Zurück in die Erfolgsspur

Studenten finden ihr Glück in der dualen Ausbildung

Gescheitert – und im wahrsten Sinne des Wortes geknickt. So stand Eugenia vor gut einem Jahr in der offenen Sprechstunde, die die Trierer Wirtschaftskammern gemeinsam mit der Bundesagentur für Arbeit und den Career Services von Universität und Hochschule seit April 2016 anbieten. Auf Eugenia folgten im Laufe der Monate zahlreiche weitere Studenten, die an ihrem Studium zweifelten und nicht weiter wussten. Fast die Hälfte der seitdem beratenen Personen hat den Sprung gewagt, das Studium abgebrochen und eine duale Ausbildung begonnen.

Eugenia profitiert von ihrer Erfahrung
Der Abschied von der Universität war für Eugenia hart. Heute ist sie nicht wiederzuerkennen: aufrecht, souverän, gelassen und mit einem mitreißenden Strahlen im Gesicht. Seit einem knappen Jahr macht sie bei der bit Informatik GmbH in Trier eine Ausbildung zur IT-Systemkauffrau.
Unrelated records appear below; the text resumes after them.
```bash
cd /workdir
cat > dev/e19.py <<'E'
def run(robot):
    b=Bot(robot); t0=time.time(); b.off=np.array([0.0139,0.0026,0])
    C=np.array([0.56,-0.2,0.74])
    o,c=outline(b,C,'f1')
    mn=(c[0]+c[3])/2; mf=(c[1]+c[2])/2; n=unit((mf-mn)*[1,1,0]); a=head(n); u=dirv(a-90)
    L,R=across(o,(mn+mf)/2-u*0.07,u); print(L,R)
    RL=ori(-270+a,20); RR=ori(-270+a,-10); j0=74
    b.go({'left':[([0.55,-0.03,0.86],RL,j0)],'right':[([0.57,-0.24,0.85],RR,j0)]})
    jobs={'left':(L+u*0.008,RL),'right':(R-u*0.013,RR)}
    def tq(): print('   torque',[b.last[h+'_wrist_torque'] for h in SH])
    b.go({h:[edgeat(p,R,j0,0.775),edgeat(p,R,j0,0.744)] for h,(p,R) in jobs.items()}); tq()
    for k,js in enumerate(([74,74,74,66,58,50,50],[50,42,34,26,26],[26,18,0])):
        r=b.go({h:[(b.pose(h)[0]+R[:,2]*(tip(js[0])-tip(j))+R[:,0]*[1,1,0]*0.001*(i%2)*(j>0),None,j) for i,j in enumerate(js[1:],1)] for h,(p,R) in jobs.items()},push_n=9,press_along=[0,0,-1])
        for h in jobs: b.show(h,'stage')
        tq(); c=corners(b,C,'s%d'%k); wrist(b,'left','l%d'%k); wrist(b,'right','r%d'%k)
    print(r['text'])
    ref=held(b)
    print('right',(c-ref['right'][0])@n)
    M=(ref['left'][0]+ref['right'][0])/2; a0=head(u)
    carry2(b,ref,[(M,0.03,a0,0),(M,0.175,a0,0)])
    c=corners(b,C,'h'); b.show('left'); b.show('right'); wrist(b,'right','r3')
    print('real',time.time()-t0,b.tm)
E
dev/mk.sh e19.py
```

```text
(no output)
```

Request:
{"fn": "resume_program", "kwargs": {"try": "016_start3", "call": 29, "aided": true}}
„Es gibt immer noch Tage, an denen ich denke: Ich habe versagt, jetzt mache ich ‚nur‘ eine Ausbildung“, erzählt sie. Doch dann treffe sie Kommilitonen aus der Studienzeit, die ihr Studium zwar erfolgreich beendet haben, nun aber keinen Job finden. Dann schaue sie zufrieden auf ihre Ausbildung, in der sie so viel Zeit und Kraft für sich hat wie in der Studienzeit schon seit einer gefühlten Ewigkeit nicht mehr. „Es fällt mir vergleichsweise leicht zu lernen.“ In der Schule zeigt sich der Erfolg an den Noten. In der praktischen Ausbildung sieht sie ihn jeden Tag – bei der Arbeit. Ihr gelingen Aufgaben, machen Spaß, vor allem da sie sich immer mehr zutraut. Eugenia telefoniert im Support, durfte schon einen ersten Workshop halten und fühlt sich zu ihrer größten Überraschung im IT-Schwerpunkt ihrer Ausbildung am wohlsten – dem Bereich, den sie ursprünglich als notwendiges Übel hingenommen hatte. Ihre Einschätzung: „Mit 17 hätte ich das nicht geschafft!“ Nun profitiert sie von ihren Erfahrungen, kann ihre eigene Ausbildung aktiv mitgestalten und schaut sich schon nach Weiterbildungen um.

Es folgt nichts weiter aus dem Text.